Quand les mots sont usés d'avoir donné leur voix… chantait Mannick. Les mots qui ne font plus l'amour, il faut les mettre en quarantaine, et dire tout simplement je t'aime avec de la musique autour. Vassilis Alexakis a choisi une variante de musique, les mots étrangers.

Nous avons pris une b… de veste de râteau il y a quinze jours, après une série d'autres. Pour plein de bonnes raisons sans doute ; l'une de celles-ci, qui me touche directement comme blogueur, c'est que nos mots sont usés. Je l'ai ressenti ces dernières semaines : j'avais de plus en plus de mal à trouver le mot juste, la phrase qui tient, le slogan qui porte. Et comme nous n'avions que ça au Centre pour convaincre, les mots — contre ceux qui avaient le pouvoir, ceux qui avaient les non-dits, ceux qui avaient les éructations et postillons — si nous ne les avons plus, nous sommes vidés, brisés.

Une amie croisée dans le train vendredi matin me parlait de ce qui se passait "depuis cinq jours". Cinq seulement ? Ça m'a bluffé. J'étais tellement passé à autre chose, je m'imaginais que l'élection était passée depuis des semaines et des semaines.

Une décennie se termine bientôt. Le 2 septembre 2002, je rédigeais mon petit manifeste perso "pour un parti démocrate". Puis j'ai adhéré à ce qui promettait de devenir ce parti, et la promesse s'est effectivement réalisée avec le Mouvement Démocrate. J'ai été "repéré" au hasard d'un Congrès par le Président du parti, j'ai contribué comme j'ai pu à la campagne et à la construction du MoDem. Nous menions un combat qui me semblait et me semble toujours le bon, celui de l'intérêt national, d'une France solidaire, celui de permettre à notre société française de trouver sa place dans un monde nouveau.

En apparence, l'échec est complet. La société française, l'opinion publique, nous a un peu regardés, écoutés, appréciés, et jetés. Nos demi-victoires se comptent sur les doigts d'une ou deux mains. Les acheteurs des autoroutes ont dû payer un ou deux milliards de plus que prévus, mais ils ont bien eu leurs autoroutes, en gagnant encore une dizaine de milliards sur le dos du contribuable ou de ses enfants. Le fichier Edvige au nom charmant a été retoqué, mais les gouvernements en ont fait passer une série d'autres aux noms plus discrets. Jean Sarkozy a renoncé à la présidence de l'Epad, mais elle a été à Joëlle Ceccaldi-Raynaud. L'opinion publique a reconnu que la sortie de crise demanderait de "produire en France", mais a porté au pouvoir le parti le plus étranger aux entreprises et à l'économie réelle. So what?

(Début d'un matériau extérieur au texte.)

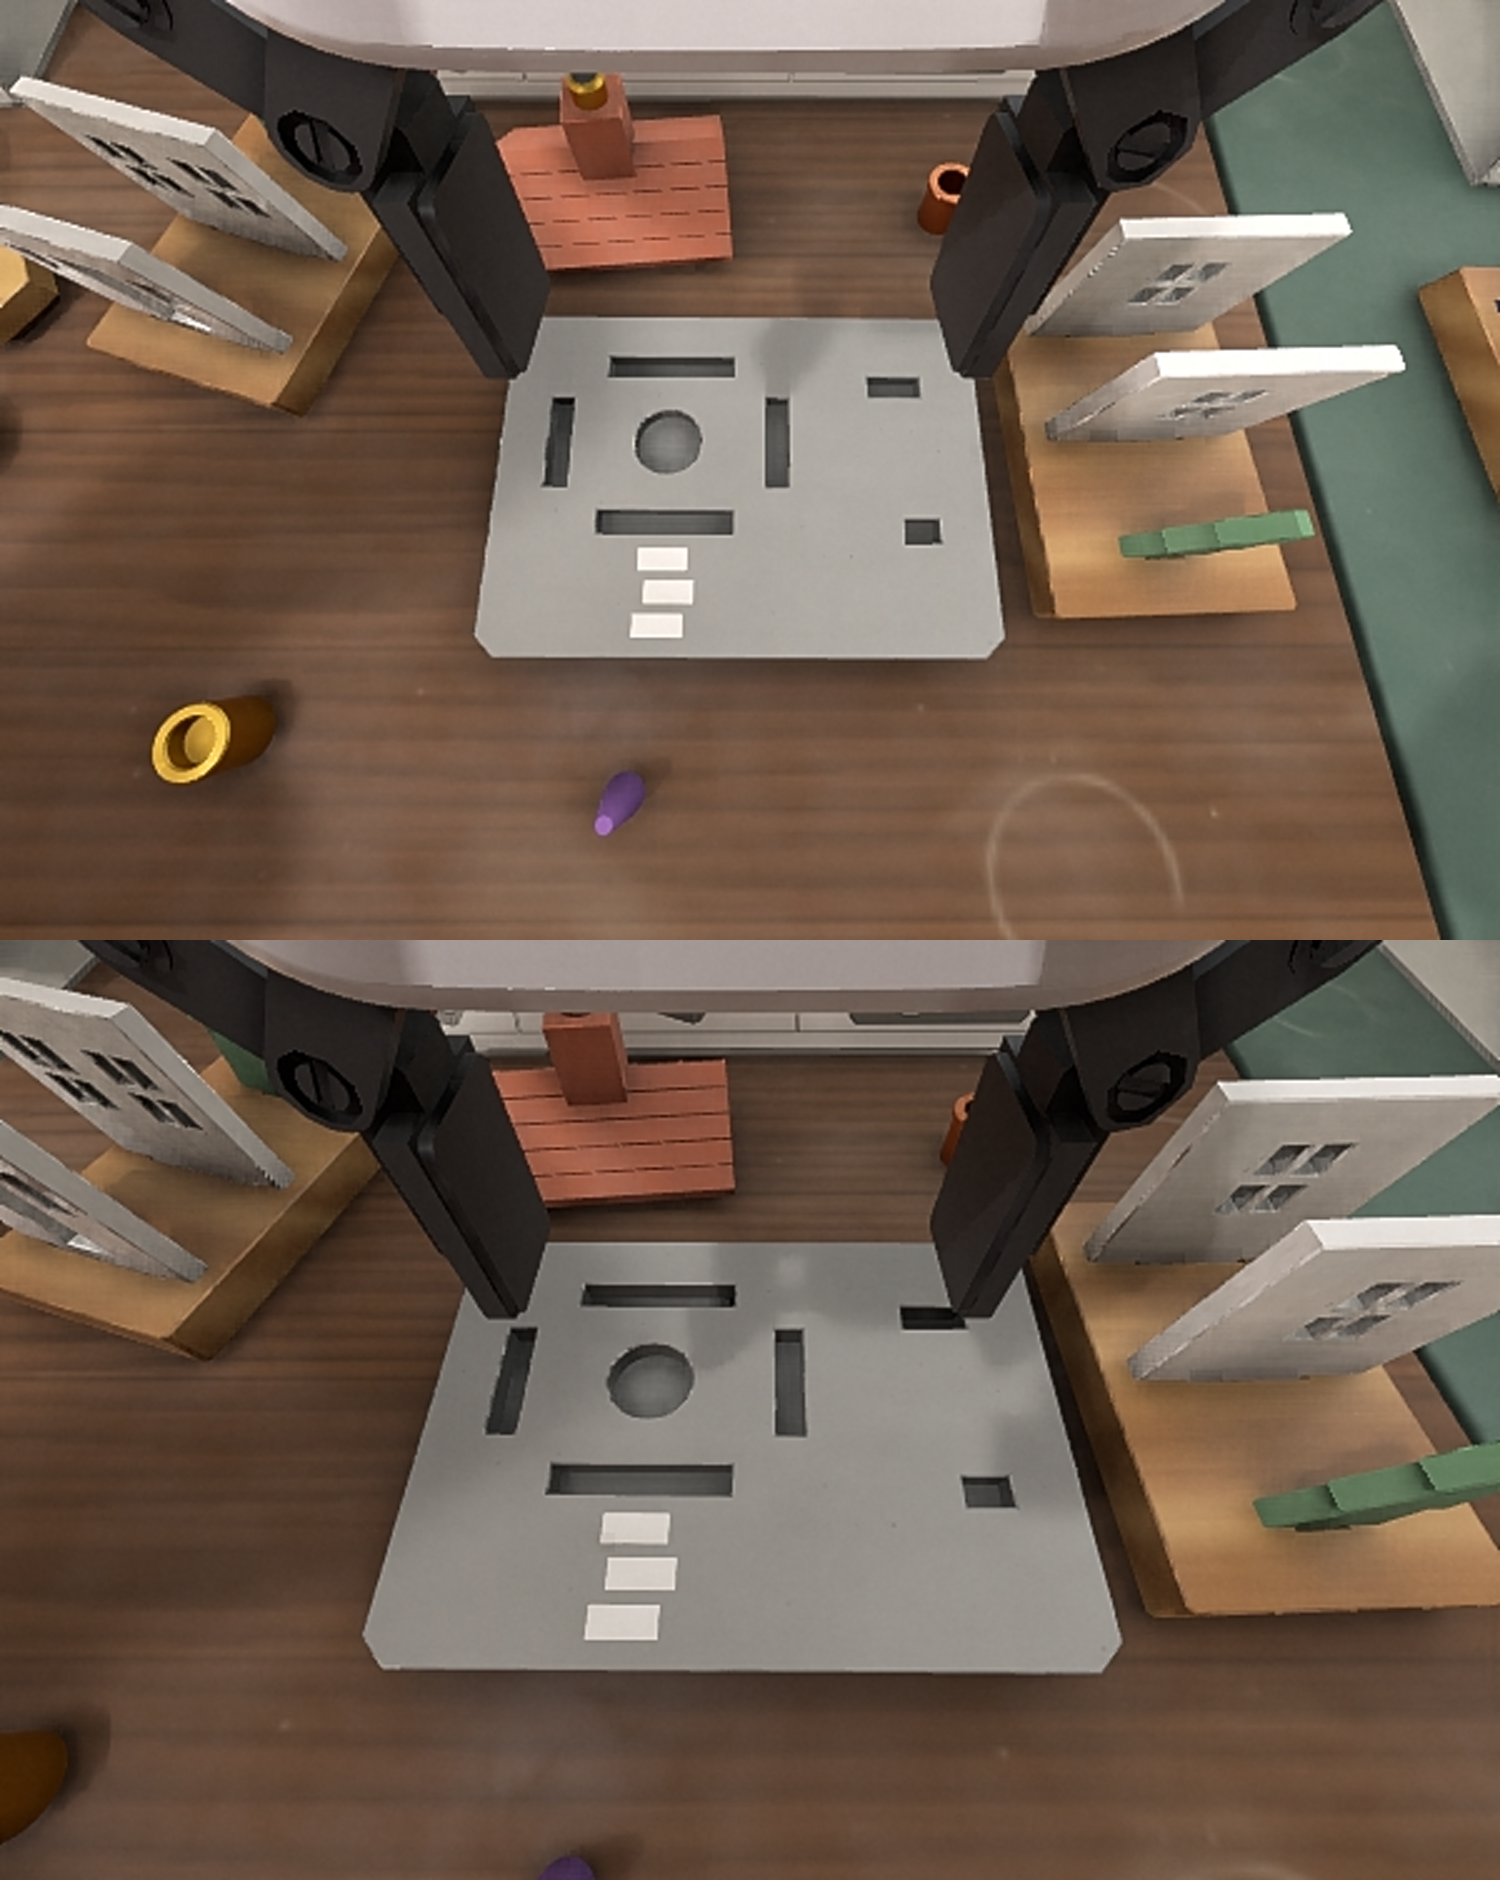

Pour construire un avenir démocrate pour la France, il ne reste plus grand chose.

  • Un million ou deux de financement public (selon le nombre de députés ou sénateurs qui verseraient leur obole chez nous au lieu de le faire chez M. Borloo) au lieu de quatre avant : vague de licenciements en perspective ; j'espère que le Conseil National du 30 juin aura le courage d'en parler, des personnes qui perdent leur travail (plutôt que de la frustration des bénévoles battus).
  • Un immeuble qui appartient à l'UDF, et un comité provisoire de l'UDF qui va devoir décider quoi en faire, d'ici fin 2013, terme de son mandat triennal.
  • Un nom connu, François Bayrou, classé avec Mendès, Rocard, Barre ou Delors dans la catégorie des espoirs déçus.

Même nos mots sont usés, mais bon ! Les majorités électorales contraires n'auront pas ma liberté de penser.

C'est elle qui m'a conduit à créer ce site il y a bientôt dix ans, à laisser mon entreprise pour un engagement politique, à me porter cinq fois candidat aux élections. Reste à trouver comment tout ce temps passé pourra être efficace, utile, devenir une réussite.

Personne ne nous donnera la liberté. Personne ne nous donnera l'indépendance. Le voleur qui nous vole a raison, c'est vous qui avez tort de vous laisser voler. C'est tout. Norbert Zongo.

Corrections de style sur le 4ème paragraphe — 25 juin, 23:50, après les commentaires 1 et 2.